Brown has been performing for more than 40 years and, for the past 35 years, has taught the guitar in such diverse locations as Virginia, Alabama, Chicago, and New England.

“I have been living in Brattleboro for five years, and have taught at BMC for the past three,” he says. “I am very happy at BMC teaching acoustic finger-style guitar. It's a fantastic school.”

Brown released his first CD, Cobb Lane, in 2000, followed by Music for the High Country - The Soundtrack of Blowing Rock, which has been endorsed by the Chamber of Commerce of Blowing Rock, N.C., as its official soundtrack.

In 2011, he released Stories that We Wrote, which was produced by Windham Hill Records' founder and producer Will Ackerman.

“Larry Allen Brown is the real deal,” says Ackerman. “This man sings songs of startling intelligence in a voice you know is telling the truth. These are songs with some serious miles on the tires, born of a life deeply and passionately lived.”

Brown has also released an instructional video, “Playing the Guitar in Open D Tuning,” and is the author of two books, Political Logic and Growing Up White in Racist America.

Born and raised in Chicago, Brown developed his passion for music when he was quite young.

“I took up the acoustic guitar as a kid,” he says. “I was very much into the folk revival with people like Dave von Ronk, John Fahey, Martin Simpson, and Bob Dylan. But then the Beatles came along, and everyone went electric. I figured that learning the electric guitar would be a great way to meet girls.”

Whatever his motivation might have been, Brown took his music seriously, and attended Berklee College of Music. He initially pursued a long career as lead guitarist for a variety of groups.

“I began playing in all kinds of bands: jazz, rock, and electric,” he says.

However, 15 years ago, he returned to his initial love and embarked upon a solo career as a composer and performer on the acoustic guitar.

Then, after 10 years solo, Brown looked for a larger sound to back him up, and he established an ensemble to play his music, the Acoustic Earth Orchestra. This group consists of violin/viola, upright bass, piano, and the Irish whistle and the bodhran, a hand-held Irish drum.

“The band is great blend of instruments, and my players are very sensitive to my music,” says Brown.

The style of music this group plays may not be what you would expect from an acoustic ensemble.

The album notes to Blowing Rock say, “No bluegrass here. What you'll experience is heartfelt solo acoustic guitar and a small chamber group that is more classical in its approach. Back Porch Classical might be the best description.”

“Our music has very organic non-electric sound,” adds Brown. “I would classify the music as chamber folk.”

While the current incarnation in Brattleboro of Acoustic Earth Orchestra is new, there was an earlier version of the group.

“I put something together similar in Alabama,” says Brown. “Like now, they played all of my original music. But there is a difference, because what I wrote then was very Celtic-driven music, which isn't the case anymore.”

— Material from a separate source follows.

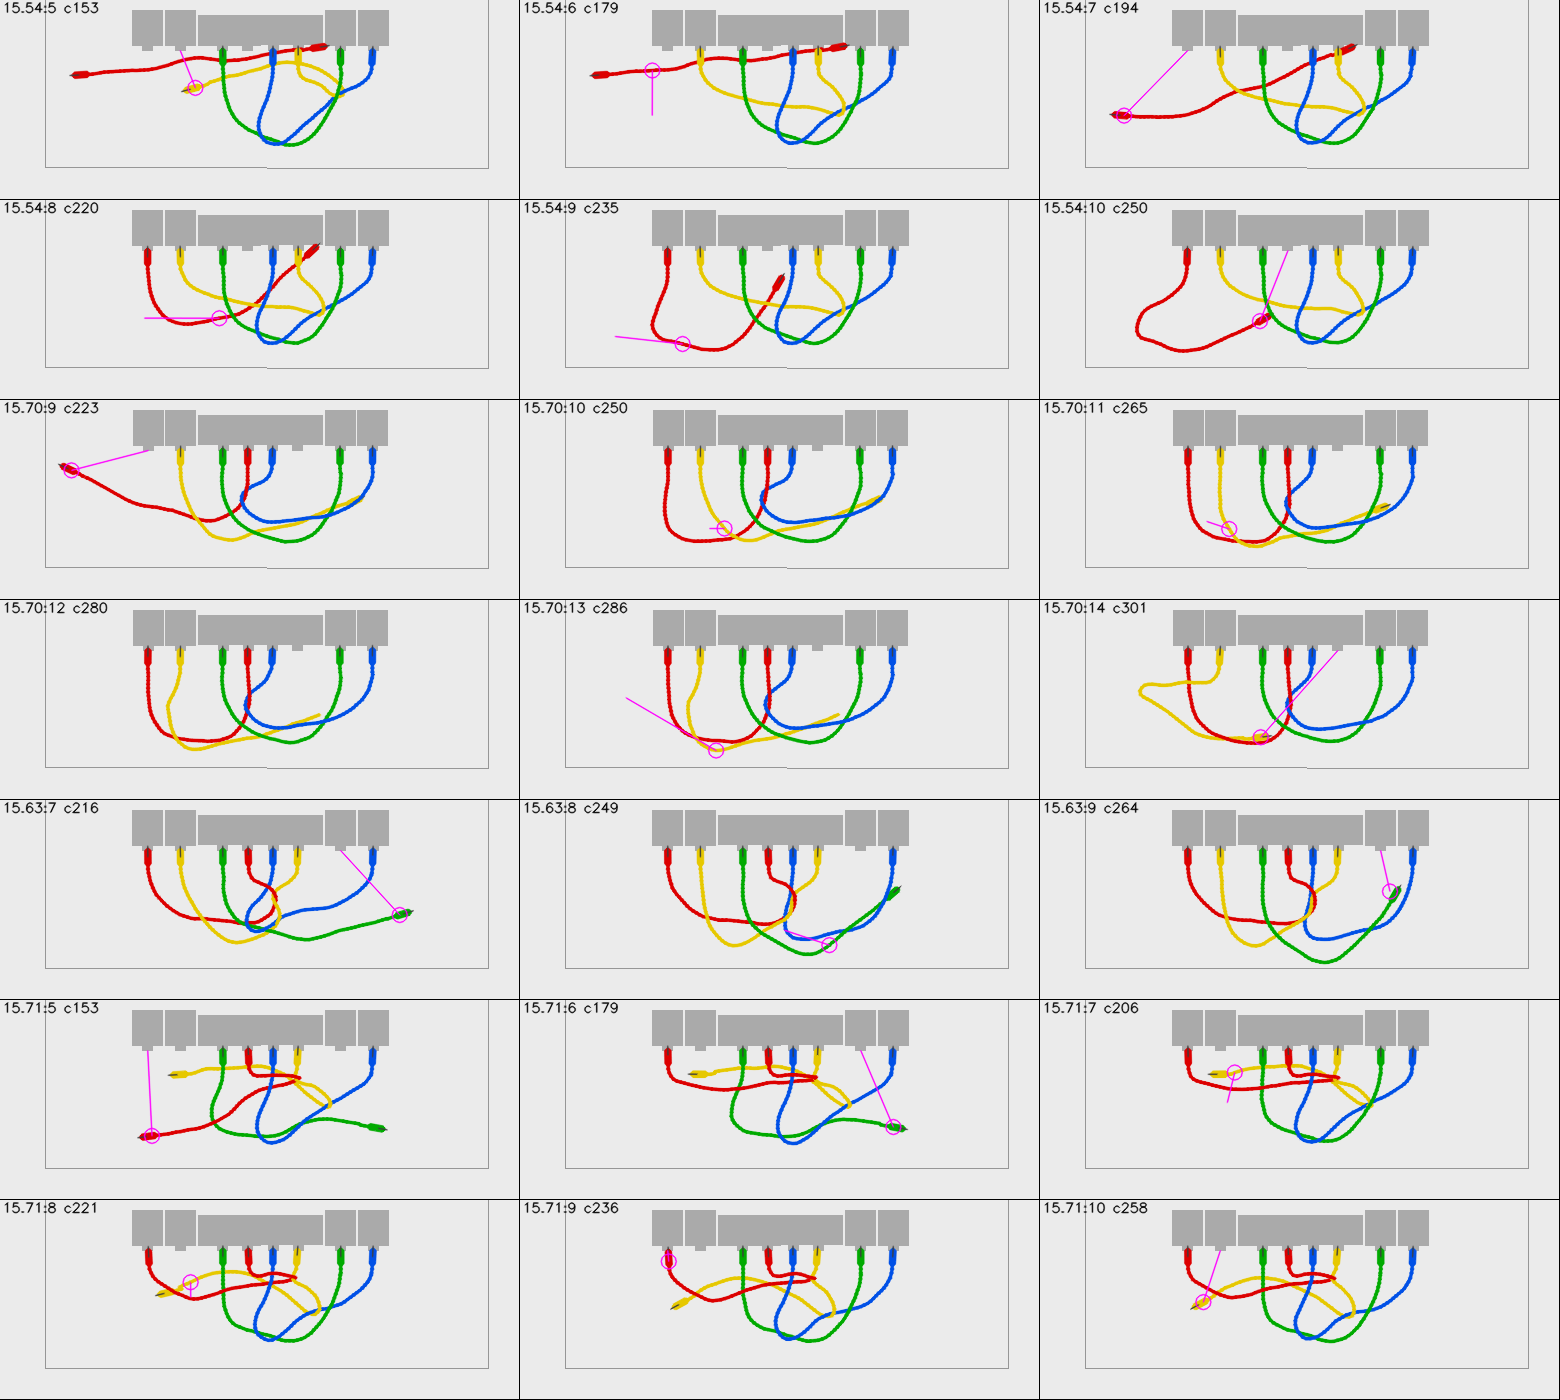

The Acoustic Earth Orchestra has performed little in the area, and the BMC concert will be one of the first chances local audiences will get a chance to hear Brown and his band. A concert at the Hooker Dunham in Brattleboro is now being planned.

“The first time we performed was at Pleasant Valley Brewing in Saxtons River,” says Brown. “We went over so well that we immediately were asked back for four or five times.”

From that gig, Brown and the Acoustic Earth Orchestra have been invited to be the closing act for the next Roots on the River festival in Bellows Falls.

Brown says with pride, “That festival is something we were shooting for, so we feel it is a great honor to be asked.”